As for Jack in No. 14, Shapiro notes the fact that ‘Rawls’s theory is frequently invoked in jurisprudential argument,’ citing in a note a reference to an annotated bibliography documenting an enormous amount of literature…and this was in 1986! I likewise have a fairly large number of papers I’ve saved (as ‘my documents’) that testify (for better and worse) to Rawls’s enormous impact on jurisprudence. I might conclude that perhaps you are not well read or attended a lousy law school or have an unduly constricted notion of what the law encompasses.
Jack 05.16.07 at 3:18 am
In response to Patrick S. O’Donnell, I am well aware that many academics claim that Rawls has had an enormous impact on jurisprudence – I simply think that it is not the case. Since I don’t know which papers Shapiro cites and haven’t read the documents in O’Donnell’s “my documents” folder, I can’t say whether any of them contain a successful legal argument appealing to Rawls for an essential premise. O’Donnell might conclude that I am not well read or that I attended a lousy law school, but he’d be wrong. I studied Rawls (and the associated secondary lit) extensively as an undergrad and am graduating from Harvard Law, where I had classes with Mark Tushnet, Frank Michelman, Amartya Sen, etc. As for the suggestion that my conception of law is unduly constricted, it reflects a much narrower conception of law than I have to conflate it with what goes on in a few self-selecting seminars at a handful of elite law schools.
Patrick S. O'Donnell 05.16.07 at 4:31 am
“jack,”
I have no idea what your criteria are for a ‘successful legal argument’ that relies on Rawls for ‘an essential premise,’ but it’s an objectively determinable fact as to the influence of Rawls on legal theory and philosophy of law, and the consensus among those who are in a position to ascertain such things have, as you note, concluded that Rawls has had an enormous impact on legal theory and philosophy of law. The evidence, in other words, would suggest your idiosyncratic assessment is simply wrong (And I won’t hold Tushnet, Michelman or Sen accountable for your blind spot: Michelman himself concludes his essay in the Cambridge Companion to Rawls as follows: ‘What we know already is that Rawls has contributed richly to the fund of ideas we have available for debating and appraising our judiciary’s performances in hard constitutional cases.’ Perhaps you weren’t paying attention in class.). Incidentally, you can look up the Shapiro reference easily enough, and if you’re ever out this way, I’ll let you browse through all my documents related to philosophy and law and legal theory, as well as look through all the books here that reference Rawls’s thoughts on this or that so you can see for yourself how deeply mistaken your judgment is in this matter. By the way, who conflated law “with what goes on in a few self-selecting seminars at a handful of elite law schools?”–(I didn’t go to that most elite of law schools, you did.)
gr 05.16.07 at 9:36 am
Rawl’s lectures on the history of moral philosophy contain one of the very best short accounts of Leibniz’s metaphysics I’ve come across (admittedly, I haven’t come across many). It wouldn’t be possible for someone who lacks speculative curiosity to explain a topic like that in 20pp.

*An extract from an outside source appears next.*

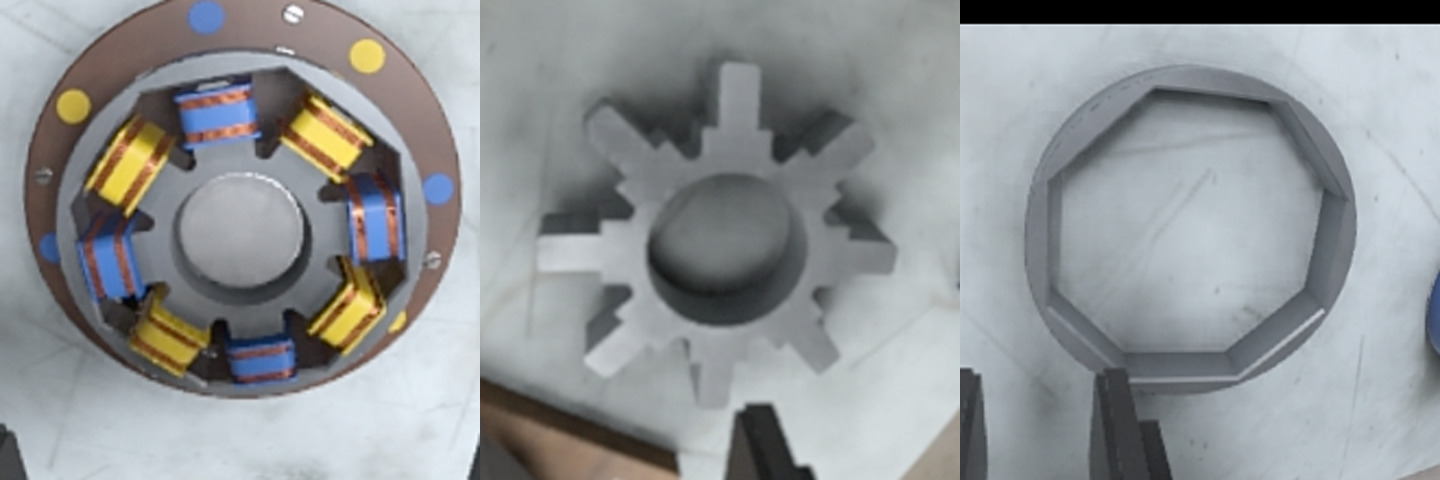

enzo rossi 05.16.07 at 10:57 am
Smith writes:
Rawls’s idea that philosophy forms part of a “background culture” is like saying its goal is hanging the wallpaper in Plato’s cave. None of the thinkers who Rawls surveys (with the possible exception of Hume) ever thought of philosophy in these terms. They were all “untimely” philosophers in Nietzsche’s sense of the term, setting out not to rationalize but to challenge the dogmas and preconceptions of their age.
Rawls’s work, for better or worse, is not inspired by this kind of epic ambition. His very modesty and lack of speculative curiosity are what exclude him from the ranks of the great philosophers.”

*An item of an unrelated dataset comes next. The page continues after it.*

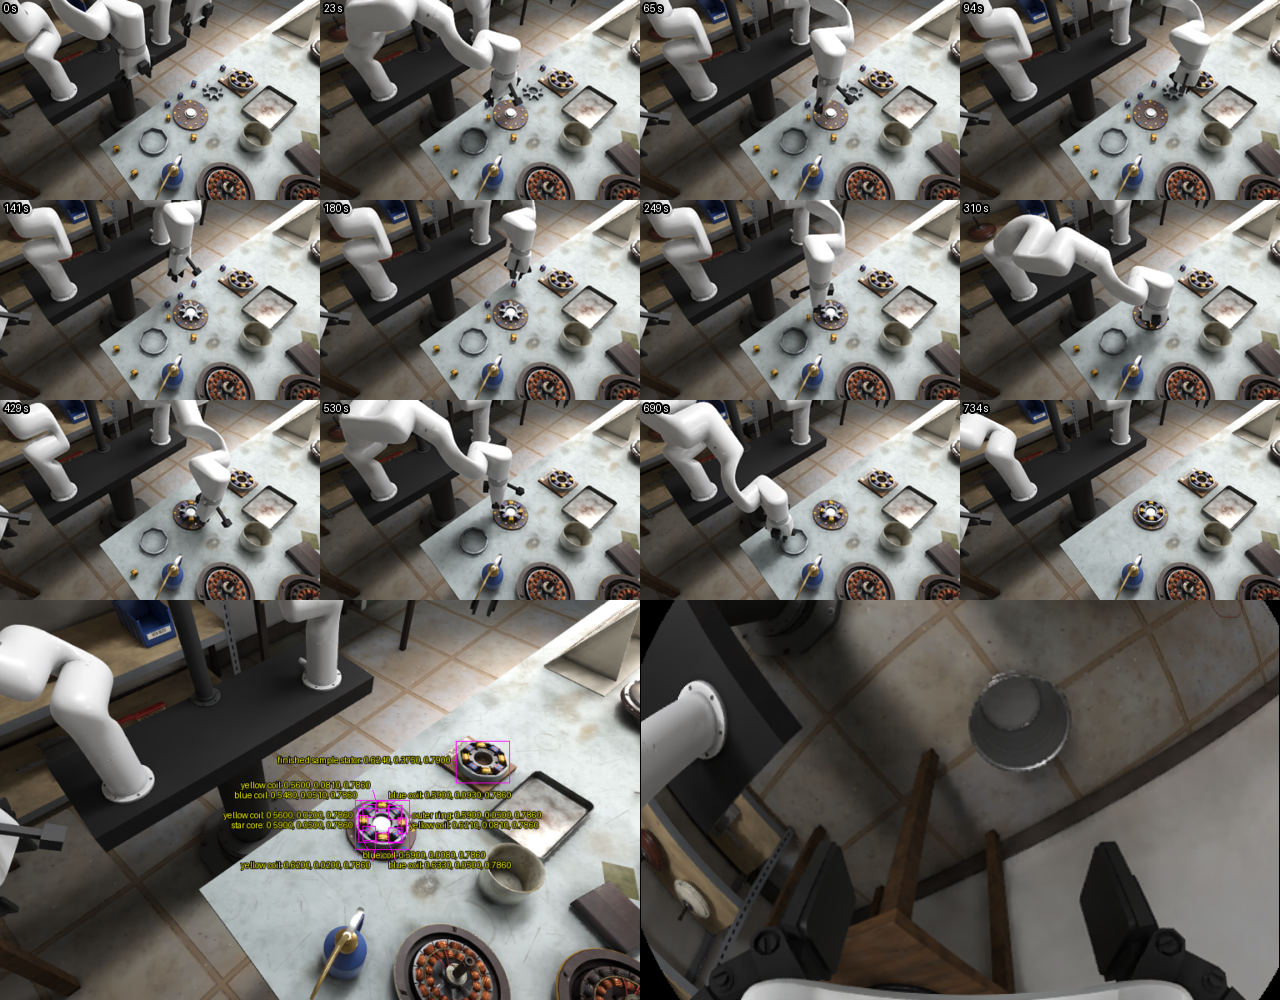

Now, certainly Smith wouldn’t want to say that Hume wasn’t a great philosopher. So lack of “modesty” cannnot be a necessary condition for “greatness”. Or at least we need an argument explaining why Hume is an exception to this rule and Rawls isn’t.
enzo rossi 05.16.07 at 10:59 am
Ooops, the third para in my comment (n. 35) should have been italicized, too, as it is of course the continuation of a quotation from Smith’s review. Apologies.
zdenek v 05.16.07 at 11:19 am
“Or at least we need an argument explaining why Hume is an exception to this rule and Rawls isn’t.”
The argument Smith would make is that unlike Hume Rawls is merely an apologist ( does not break philosophically new ground ). What about Rawls’ Kantian dimension ? That too Smith would say is nothing new . This too then just confirms the ‘R is merely an apologist’ criticism.
Stuart White 05.16.07 at 11:57 am
One thing that seems missing from Smith’s evaluation of Rawls is a recognition of the extent to which Rawls’s work is shaped by an abiding concern to try to render what one might call the ‘political philosophy of the moderns’ coherent. In THEORY he tries to integrate the insights of the liberal and socialist traditions in a coherent way (something which certainly points beyond a moderate welfare state capitalism, as Rawls himself stressed). POLITICAL LIBERALISM can be seen as an attempt to explore how one might integrate a liberal conception of the polity which emphasises ethical pluralism with a radical-democratic conception, akin to that of Rousseau, which emphasizes the unity of the people’s self-governing will (see Joshua Cohen’s review of POLITICAL LIBERALISM in the MICHIGAN LAW REVIEW, 1994). Perhaps the only other political philosopher comparable in terms of this ambition to integration – and it is surely not a lesser ambition than those which animated the works of Berlin, Strauss and Oakeshott – would be J.S. Mill.
Patrick S. O'Donnell 05.16.07 at 1:03 pm
In his Lectures on the History of Political Philosophy, Rawls does speak (p. 323) of the ‘illuminating and worthwhile view’ of ‘liberal socialism,’ briefly outlining its four fundamental features and and citing a book by John Roemer titled, Liberal Socialism (1994). However (and assuming the book was indeed by Roemer but not this title by someone else), I know of no such book by Roemer, so perhaps this was supposed to be a reference to Roemer’s A Future for Socialism, also published in 1994 and also by Harvard University Press (and Verso).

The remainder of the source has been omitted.